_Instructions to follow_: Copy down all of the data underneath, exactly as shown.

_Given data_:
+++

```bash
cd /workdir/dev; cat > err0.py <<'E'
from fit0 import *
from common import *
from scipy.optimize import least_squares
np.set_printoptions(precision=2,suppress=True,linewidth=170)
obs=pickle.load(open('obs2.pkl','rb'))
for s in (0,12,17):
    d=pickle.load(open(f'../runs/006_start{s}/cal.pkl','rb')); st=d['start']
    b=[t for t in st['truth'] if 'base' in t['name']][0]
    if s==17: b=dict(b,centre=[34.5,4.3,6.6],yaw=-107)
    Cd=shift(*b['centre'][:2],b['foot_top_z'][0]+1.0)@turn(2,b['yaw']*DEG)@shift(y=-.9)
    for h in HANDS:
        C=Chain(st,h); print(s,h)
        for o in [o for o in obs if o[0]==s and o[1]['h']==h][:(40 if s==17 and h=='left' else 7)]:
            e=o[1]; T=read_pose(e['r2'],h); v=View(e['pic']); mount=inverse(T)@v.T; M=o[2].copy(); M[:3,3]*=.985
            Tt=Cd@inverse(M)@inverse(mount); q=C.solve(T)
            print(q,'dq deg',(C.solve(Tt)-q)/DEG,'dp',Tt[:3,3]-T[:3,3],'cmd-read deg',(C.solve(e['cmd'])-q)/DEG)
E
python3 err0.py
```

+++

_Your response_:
```bash
cd /workdir/dev; cat > err0.py <<'E'
from fit0 import *
from common import *
from scipy.optimize import least_squares
np.set_printoptions(precision=2,suppress=True,linewidth=170)
obs=pickle.load(open('obs2.pkl','rb'))
for s in (0,12,17):
    d=pickle.load(open(f'../runs/006_start{s}/cal.pkl','rb')); st=d['start']
    b=[t for t in st['truth'] if 'base' in t['name']][0]
    if s==17: b=dict(b,centre=[34.5,4.3,6.6],yaw=-107)
    Cd=shift(*b['centre'][:2],b['foot_top_z'][0]+1.0)@turn(2,b['yaw']*DEG)@shift(y=-.9)
    for h in HANDS:
        C=Chain(st,h); print(s,h)
        for o in [o for o in obs if o[0]==s and o[1]['h']==h][:(40 if s==17 and h=='left' else 7)]:
            e=o[1]; T=read_pose(e['r2'],h); v=View(e['pic']); mount=inverse(T)@v.T; M=o[2].copy(); M[:3,3]*=.985
            Tt=Cd@inverse(M)@inverse(mount); q=C.solve(T)
            print(q,'dq deg',(C.solve(Tt)-q)/DEG,'dp',Tt[:3,3]-T[:3,3],'cmd-read deg',(C.solve(e['cmd'])-q)/DEG)
E
python3 err0.py
```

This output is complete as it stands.